An old, primary definition of inspiration is that it is the act of drawing air into the lungs.  Inspiration in the artistic sense follows from this old definition: elevating influence, creative influence of genius; being imbued with ideas proceeding from a source of knowledge.  There is also the religious sense of inspiration, the idea that the words of the Gospels were breathed into the authors by the Holy Ghost; the supernatural influence of the Holy Spirit on sacred writers and teachers.

Writers of fiction are especially liable to be asked questions regarding the source of their ideas.

“What inspired you to write that?” one might ask.

When I was in high school, my father asked me regarding a story I had written, “What brought that on?” in a somewhat dubious way.

“Where do you get your ideas?” is a frequent iteration of the question.

When asked, my thoughts often stray to a scene from Star Trek: The Next Generation.  I don’t recall the exact episode or even the season, but Data was painting and Geordi was watching.  Data paused and looked away.  Geordi asked him what he was doing, to which Data replied, “I am awaiting inspiration.”  The remembrance makes me smile every time, because I don’t recall ever standing and awaiting inspiration, myself.  My answer to the question is often, “I don’t really remember.”  I write the story that follows the inspiration, but I do not usually record the stream of thought that led to it, thus the germ is often lost in the process.  But, there are some stories whose genesis I do recall.  My novelette, A Bag Full of Eyes, was chiefly inspired by the way in which my wife told me she was putting in or taking out her contact lenses mornings and evenings.

“Hey, honey, look at this,” I would say.

To which she would reply, “Hold on, I’m putting/taking my eyes in/out.”

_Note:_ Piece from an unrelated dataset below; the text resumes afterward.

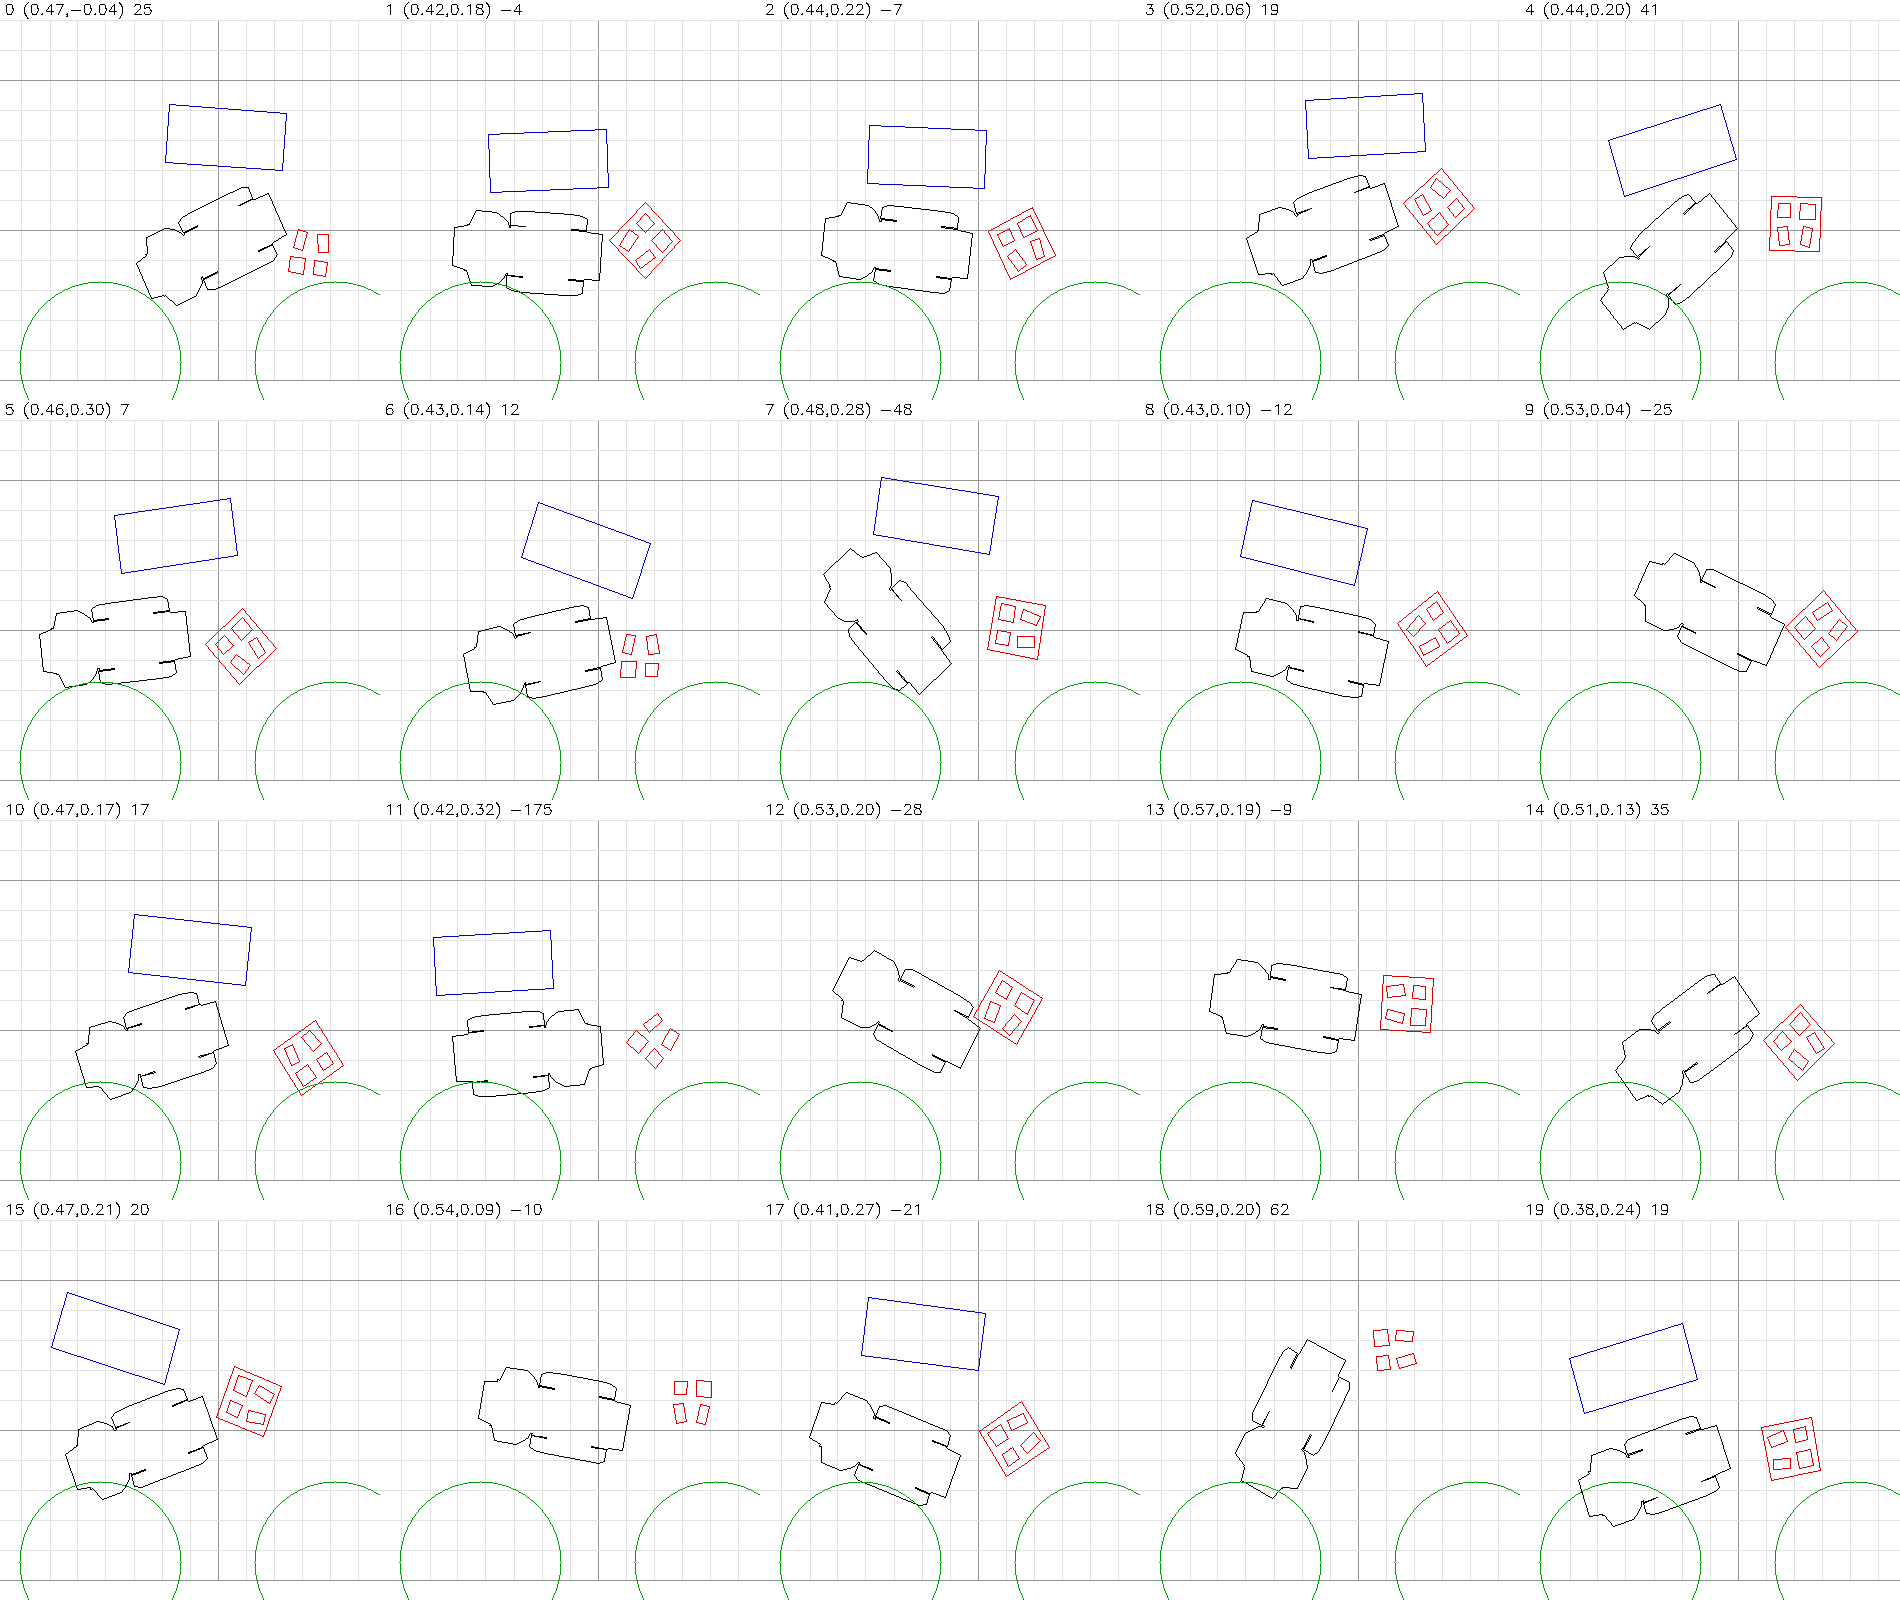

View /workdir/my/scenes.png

Such utterances made in the presence of a fiction writer are liable to inspire a story.  Thus was born the story of Victor, the Eye man, a magical forensics expert whose profession is the preservation of the eyes of murder victims so that they may be inserted into the sockets of investigators so that their last visions may be seen again.  The exact train of thought I do not recall, but the question, “Why would someone take people’s eyes out of their heads anyway?” did get asked.

The featured image of this post is an iron alligator that sits in the back yard of a house in Cordova, TN.  When I worked for another spray company, the yard in which the iron alligator is situated was in my regular service area.  I saw the house, the yard, and the iron alligator about seven times a year for eight years and four months.  At some point, several years ago, I was invited to write for a Steampunk anthology, and was wracking my head for ideas.  I was pondering the question of what to write while I was out treating lawns, and there was the iron alligator of which I was rather fond.  I’d had the vague notion for sometime that it needed a story, and I thought then that a mechanical alligator might be an interesting character in Steampunk story.  Shortly thereafter, the threatening fellow was in my head explaining to someone that he was going to eat her.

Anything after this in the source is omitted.